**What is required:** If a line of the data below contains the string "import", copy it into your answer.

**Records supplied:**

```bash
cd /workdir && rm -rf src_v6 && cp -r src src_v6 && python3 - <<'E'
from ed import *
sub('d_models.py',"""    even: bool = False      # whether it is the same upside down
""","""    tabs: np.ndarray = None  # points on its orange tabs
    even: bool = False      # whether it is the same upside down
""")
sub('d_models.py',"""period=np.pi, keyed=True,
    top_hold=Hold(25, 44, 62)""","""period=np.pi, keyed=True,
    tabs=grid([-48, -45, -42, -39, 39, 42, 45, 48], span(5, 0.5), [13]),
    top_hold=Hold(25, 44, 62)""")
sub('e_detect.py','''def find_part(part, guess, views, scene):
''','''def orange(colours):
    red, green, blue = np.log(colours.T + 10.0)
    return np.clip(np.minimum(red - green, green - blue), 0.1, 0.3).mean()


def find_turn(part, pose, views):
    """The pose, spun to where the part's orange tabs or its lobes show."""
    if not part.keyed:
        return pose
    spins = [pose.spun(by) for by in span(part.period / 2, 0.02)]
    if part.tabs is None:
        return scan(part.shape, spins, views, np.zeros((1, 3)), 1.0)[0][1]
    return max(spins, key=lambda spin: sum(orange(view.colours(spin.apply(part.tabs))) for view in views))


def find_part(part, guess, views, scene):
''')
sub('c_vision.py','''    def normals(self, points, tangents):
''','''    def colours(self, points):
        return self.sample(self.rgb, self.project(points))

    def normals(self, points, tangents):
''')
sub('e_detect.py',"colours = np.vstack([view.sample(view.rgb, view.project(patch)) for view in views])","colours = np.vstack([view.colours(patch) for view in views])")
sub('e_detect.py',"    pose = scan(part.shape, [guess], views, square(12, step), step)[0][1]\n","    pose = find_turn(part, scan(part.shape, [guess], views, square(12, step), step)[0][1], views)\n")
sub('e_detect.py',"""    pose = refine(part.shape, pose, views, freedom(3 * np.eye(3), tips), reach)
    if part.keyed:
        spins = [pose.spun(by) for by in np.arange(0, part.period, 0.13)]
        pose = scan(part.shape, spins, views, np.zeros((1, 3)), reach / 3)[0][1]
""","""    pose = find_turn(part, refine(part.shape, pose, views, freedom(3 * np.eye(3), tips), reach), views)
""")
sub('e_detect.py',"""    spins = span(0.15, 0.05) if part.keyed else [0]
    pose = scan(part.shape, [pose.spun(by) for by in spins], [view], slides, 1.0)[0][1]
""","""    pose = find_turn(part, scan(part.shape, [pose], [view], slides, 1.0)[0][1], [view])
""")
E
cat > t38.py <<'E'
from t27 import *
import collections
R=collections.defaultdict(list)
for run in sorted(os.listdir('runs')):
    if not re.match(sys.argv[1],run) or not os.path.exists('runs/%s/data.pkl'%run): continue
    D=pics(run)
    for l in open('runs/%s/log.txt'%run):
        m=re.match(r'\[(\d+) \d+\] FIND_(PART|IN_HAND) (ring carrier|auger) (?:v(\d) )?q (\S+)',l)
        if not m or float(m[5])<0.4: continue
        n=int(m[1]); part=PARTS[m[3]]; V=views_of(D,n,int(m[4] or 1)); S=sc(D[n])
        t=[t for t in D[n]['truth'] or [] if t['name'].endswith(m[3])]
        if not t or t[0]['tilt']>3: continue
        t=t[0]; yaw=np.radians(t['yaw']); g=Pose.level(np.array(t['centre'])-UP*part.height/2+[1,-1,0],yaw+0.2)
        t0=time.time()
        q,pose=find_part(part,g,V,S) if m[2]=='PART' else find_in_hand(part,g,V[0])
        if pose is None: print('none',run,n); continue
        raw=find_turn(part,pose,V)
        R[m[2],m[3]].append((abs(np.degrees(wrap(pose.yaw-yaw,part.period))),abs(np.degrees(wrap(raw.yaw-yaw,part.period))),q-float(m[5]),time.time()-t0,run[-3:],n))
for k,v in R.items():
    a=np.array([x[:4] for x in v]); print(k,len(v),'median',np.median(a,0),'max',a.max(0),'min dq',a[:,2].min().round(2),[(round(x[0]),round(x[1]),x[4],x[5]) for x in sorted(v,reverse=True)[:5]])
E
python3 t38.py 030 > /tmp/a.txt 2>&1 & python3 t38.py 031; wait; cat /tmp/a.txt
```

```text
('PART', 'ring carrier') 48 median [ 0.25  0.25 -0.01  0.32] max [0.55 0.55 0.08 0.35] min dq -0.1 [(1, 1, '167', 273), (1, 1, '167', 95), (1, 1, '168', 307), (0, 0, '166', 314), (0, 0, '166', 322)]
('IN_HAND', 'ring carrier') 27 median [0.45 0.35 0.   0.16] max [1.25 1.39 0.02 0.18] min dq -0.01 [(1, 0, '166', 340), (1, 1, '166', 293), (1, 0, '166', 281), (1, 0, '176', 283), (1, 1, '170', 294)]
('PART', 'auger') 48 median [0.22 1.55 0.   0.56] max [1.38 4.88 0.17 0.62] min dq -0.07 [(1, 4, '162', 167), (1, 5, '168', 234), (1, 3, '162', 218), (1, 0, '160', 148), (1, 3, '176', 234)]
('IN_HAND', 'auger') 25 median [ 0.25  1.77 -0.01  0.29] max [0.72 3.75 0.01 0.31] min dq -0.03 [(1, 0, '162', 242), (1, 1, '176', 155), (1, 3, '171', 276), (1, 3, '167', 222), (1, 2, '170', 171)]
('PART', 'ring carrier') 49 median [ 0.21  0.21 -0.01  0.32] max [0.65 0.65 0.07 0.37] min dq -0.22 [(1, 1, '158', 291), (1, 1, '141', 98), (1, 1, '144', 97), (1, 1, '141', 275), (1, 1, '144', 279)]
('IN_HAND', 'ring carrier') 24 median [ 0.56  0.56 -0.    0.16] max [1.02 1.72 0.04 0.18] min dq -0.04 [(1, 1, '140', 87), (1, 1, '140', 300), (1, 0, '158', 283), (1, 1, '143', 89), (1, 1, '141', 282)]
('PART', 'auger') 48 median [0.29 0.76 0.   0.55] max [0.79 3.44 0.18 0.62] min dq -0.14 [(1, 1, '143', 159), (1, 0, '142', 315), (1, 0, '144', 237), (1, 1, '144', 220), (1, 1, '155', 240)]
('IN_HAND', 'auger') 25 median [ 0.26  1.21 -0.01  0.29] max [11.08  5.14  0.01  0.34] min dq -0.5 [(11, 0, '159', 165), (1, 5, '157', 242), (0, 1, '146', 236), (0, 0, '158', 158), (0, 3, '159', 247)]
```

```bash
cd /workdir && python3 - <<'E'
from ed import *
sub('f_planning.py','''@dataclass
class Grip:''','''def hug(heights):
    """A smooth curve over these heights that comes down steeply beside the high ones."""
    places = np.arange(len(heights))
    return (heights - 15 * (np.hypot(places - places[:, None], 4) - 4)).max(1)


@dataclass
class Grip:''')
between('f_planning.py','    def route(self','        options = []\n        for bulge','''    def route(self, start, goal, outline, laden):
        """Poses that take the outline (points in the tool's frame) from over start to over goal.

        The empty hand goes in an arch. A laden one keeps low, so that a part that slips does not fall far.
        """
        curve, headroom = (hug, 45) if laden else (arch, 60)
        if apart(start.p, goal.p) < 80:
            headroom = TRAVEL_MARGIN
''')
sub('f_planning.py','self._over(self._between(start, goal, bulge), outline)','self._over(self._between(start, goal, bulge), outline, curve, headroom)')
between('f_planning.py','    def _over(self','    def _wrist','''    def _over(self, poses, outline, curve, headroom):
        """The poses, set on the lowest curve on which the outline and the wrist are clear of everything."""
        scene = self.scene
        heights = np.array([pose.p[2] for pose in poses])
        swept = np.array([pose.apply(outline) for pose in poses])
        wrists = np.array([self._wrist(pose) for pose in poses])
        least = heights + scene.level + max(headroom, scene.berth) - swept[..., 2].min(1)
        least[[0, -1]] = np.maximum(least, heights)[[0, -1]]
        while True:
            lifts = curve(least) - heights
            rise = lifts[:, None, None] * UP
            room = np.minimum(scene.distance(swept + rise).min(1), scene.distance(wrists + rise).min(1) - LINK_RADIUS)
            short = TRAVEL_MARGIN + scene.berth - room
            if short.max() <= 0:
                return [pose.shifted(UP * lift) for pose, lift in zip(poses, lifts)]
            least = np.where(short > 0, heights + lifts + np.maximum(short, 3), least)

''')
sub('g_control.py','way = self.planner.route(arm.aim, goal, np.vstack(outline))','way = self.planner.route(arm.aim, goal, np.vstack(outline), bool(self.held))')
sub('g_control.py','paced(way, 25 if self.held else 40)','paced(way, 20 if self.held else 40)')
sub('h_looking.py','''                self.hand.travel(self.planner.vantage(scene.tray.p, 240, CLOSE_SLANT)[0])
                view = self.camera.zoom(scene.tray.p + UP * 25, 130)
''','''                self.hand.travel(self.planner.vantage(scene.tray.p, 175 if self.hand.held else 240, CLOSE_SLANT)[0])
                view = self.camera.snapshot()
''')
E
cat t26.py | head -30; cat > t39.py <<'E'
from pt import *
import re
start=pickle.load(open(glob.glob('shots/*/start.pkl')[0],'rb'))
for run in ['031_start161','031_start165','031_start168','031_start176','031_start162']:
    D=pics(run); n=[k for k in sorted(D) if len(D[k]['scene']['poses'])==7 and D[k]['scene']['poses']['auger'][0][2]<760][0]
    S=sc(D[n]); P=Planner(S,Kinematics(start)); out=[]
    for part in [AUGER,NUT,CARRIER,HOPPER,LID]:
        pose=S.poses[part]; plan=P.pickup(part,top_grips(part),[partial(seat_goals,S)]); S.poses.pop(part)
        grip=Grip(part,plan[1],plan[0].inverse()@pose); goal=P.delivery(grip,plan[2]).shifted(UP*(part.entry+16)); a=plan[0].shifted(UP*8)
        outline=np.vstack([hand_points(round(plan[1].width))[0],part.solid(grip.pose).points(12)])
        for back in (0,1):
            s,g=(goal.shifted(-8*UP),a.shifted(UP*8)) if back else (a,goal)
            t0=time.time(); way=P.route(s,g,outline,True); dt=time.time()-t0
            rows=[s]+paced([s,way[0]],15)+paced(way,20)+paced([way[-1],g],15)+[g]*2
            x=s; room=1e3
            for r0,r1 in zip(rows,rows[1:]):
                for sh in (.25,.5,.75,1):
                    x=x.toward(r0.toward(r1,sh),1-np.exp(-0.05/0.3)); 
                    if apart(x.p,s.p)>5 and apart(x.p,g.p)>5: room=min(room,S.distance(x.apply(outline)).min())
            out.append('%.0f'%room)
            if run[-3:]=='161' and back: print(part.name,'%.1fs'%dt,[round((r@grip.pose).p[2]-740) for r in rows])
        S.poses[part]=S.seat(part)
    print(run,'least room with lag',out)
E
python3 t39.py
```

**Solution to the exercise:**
from ed import *
from t27 import *
import collections
from ed import *
from pt import *
import re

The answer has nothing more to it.